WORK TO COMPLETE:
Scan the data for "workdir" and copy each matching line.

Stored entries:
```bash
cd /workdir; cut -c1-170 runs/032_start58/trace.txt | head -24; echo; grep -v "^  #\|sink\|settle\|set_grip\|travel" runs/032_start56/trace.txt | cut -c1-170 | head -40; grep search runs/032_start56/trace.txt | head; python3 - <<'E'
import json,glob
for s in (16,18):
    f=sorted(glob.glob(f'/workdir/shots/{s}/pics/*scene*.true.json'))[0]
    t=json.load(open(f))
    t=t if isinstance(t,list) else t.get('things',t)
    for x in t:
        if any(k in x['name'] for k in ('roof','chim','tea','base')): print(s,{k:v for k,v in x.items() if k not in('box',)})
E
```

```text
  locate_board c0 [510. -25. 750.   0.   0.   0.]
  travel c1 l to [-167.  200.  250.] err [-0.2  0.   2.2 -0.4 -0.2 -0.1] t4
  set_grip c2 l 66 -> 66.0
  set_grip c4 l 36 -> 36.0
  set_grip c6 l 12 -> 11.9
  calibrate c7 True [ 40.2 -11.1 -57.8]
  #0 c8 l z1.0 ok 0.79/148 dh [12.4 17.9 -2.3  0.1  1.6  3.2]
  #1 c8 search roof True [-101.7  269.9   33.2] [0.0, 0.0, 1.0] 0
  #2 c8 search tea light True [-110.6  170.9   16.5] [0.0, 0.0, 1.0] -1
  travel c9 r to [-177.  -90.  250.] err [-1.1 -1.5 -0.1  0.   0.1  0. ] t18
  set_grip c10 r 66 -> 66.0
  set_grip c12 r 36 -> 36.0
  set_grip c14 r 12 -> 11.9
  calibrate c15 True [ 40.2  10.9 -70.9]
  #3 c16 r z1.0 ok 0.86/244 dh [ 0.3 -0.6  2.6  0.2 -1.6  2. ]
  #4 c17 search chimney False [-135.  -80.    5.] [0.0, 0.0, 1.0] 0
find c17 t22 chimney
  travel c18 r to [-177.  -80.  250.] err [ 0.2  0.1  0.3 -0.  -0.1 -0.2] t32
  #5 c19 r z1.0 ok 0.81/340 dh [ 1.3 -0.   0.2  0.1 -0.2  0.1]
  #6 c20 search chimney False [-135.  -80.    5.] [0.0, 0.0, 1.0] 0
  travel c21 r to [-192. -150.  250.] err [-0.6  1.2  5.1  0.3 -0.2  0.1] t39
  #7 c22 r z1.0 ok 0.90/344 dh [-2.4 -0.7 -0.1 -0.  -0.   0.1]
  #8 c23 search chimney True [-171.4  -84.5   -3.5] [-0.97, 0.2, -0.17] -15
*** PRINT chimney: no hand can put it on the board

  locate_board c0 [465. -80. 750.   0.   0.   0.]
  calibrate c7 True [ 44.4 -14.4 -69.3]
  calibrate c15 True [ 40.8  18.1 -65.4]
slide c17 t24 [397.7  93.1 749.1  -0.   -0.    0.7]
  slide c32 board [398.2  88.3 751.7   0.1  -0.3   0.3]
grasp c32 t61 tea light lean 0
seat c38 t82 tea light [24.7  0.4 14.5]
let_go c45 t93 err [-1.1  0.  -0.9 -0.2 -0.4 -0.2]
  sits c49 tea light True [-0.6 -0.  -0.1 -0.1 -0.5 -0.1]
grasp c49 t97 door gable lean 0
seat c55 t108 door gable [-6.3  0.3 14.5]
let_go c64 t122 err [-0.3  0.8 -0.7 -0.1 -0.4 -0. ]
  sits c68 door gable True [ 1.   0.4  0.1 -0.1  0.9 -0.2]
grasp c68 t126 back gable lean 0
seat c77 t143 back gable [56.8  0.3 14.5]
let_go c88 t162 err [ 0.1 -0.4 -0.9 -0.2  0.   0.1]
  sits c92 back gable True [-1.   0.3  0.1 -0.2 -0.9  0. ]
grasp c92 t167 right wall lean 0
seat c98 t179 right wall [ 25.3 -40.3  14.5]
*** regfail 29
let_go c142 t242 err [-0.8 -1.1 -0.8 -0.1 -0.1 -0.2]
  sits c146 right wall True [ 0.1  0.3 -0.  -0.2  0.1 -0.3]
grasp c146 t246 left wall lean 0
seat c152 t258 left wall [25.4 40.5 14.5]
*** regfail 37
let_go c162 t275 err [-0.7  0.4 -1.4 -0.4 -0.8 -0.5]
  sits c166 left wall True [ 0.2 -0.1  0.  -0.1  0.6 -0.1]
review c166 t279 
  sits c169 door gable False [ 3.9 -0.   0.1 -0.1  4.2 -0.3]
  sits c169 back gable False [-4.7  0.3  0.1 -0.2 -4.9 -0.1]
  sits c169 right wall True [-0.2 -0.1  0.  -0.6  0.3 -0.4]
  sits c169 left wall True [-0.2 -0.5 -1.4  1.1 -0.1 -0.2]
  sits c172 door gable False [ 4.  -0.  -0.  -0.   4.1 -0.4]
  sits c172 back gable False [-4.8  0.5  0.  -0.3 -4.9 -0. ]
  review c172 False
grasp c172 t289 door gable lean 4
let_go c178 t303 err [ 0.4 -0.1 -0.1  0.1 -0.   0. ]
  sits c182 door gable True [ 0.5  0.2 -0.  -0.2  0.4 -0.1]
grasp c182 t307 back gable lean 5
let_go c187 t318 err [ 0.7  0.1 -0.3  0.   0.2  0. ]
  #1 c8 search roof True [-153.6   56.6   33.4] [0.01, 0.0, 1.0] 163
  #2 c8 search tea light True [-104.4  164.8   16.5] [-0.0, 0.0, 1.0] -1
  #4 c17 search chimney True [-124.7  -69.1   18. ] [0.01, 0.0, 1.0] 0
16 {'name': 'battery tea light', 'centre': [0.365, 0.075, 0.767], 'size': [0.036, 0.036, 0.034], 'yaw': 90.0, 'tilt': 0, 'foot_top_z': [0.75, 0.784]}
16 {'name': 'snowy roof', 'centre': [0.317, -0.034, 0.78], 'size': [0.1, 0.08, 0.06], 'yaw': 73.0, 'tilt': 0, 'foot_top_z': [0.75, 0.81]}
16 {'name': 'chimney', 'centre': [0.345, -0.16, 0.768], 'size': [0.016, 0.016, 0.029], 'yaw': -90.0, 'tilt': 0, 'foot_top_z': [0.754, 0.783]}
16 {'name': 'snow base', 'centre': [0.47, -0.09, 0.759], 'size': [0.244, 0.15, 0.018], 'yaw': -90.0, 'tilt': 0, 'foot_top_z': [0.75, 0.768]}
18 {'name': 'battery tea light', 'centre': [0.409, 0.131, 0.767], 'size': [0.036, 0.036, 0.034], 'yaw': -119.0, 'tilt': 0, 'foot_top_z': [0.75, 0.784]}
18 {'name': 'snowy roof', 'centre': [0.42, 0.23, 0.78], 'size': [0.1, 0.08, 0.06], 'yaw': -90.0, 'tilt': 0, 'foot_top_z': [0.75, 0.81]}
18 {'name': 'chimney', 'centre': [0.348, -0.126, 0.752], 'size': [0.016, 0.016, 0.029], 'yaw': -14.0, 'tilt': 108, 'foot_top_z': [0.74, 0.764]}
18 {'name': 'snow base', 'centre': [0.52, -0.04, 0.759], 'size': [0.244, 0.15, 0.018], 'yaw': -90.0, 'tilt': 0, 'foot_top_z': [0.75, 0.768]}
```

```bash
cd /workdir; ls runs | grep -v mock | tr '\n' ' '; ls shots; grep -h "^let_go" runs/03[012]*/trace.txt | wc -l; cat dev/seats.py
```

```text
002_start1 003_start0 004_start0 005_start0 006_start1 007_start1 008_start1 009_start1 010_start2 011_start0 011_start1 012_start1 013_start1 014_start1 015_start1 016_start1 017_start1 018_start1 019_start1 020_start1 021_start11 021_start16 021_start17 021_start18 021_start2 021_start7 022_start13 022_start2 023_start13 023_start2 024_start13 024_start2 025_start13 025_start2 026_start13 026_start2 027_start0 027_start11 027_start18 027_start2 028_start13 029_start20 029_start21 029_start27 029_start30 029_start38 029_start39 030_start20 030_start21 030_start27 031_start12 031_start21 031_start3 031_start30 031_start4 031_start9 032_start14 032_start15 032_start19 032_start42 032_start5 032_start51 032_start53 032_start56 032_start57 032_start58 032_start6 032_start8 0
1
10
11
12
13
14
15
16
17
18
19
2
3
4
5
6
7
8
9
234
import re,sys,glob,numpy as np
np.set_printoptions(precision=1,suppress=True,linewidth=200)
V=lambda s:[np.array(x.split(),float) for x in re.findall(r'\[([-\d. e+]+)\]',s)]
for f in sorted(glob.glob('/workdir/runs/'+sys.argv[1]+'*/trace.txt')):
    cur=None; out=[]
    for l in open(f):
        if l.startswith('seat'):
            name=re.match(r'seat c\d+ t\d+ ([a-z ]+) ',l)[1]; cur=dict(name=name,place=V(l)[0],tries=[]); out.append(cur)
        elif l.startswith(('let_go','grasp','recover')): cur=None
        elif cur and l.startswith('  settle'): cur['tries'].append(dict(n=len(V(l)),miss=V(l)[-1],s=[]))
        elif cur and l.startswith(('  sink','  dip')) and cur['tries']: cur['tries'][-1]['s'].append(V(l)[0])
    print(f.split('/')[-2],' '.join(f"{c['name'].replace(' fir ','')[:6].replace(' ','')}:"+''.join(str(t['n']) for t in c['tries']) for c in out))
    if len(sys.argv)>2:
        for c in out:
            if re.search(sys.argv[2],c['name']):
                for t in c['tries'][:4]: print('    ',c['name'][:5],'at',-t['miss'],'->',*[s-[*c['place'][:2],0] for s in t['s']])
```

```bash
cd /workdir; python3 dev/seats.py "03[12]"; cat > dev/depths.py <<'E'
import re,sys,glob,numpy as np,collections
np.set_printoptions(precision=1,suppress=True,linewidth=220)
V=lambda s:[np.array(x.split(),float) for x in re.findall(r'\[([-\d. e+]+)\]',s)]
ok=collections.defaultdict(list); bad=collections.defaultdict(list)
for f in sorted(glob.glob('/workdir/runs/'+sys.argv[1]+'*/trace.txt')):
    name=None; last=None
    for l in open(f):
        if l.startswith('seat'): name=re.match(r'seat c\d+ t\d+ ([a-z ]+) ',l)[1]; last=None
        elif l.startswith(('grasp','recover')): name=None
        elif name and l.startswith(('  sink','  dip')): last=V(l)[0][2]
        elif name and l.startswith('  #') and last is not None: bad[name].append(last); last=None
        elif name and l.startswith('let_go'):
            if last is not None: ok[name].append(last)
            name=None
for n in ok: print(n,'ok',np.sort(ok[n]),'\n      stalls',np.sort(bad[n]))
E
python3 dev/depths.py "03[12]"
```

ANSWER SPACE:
cd /workdir; cut -c1-170 runs/032_start58/trace.txt | head -24; echo; grep -v "^  #\|sink\|settle\|set_grip\|travel" runs/032_start56/trace.txt | cut -c1-170 | head -40; grep search runs/032_start56/trace.txt | head; python3 - <<'E'
    f=sorted(glob.glob(f'/workdir/shots/{s}/pics/*scene*.true.json'))[0]
cd /workdir; ls runs | grep -v mock | tr '\n' ' '; ls shots; grep -h "^let_go" runs/03[012]*/trace.txt | wc -l; cat dev/seats.py
for f in sorted(glob.glob('/workdir/runs/'+sys.argv[1]+'*/trace.txt')):
cd /workdir; python3 dev/seats.py "03[12]"; cat > dev/depths.py <<'E'
for f in sorted(glob.glob('/workdir/runs/'+sys.argv[1]+'*/trace.txt')):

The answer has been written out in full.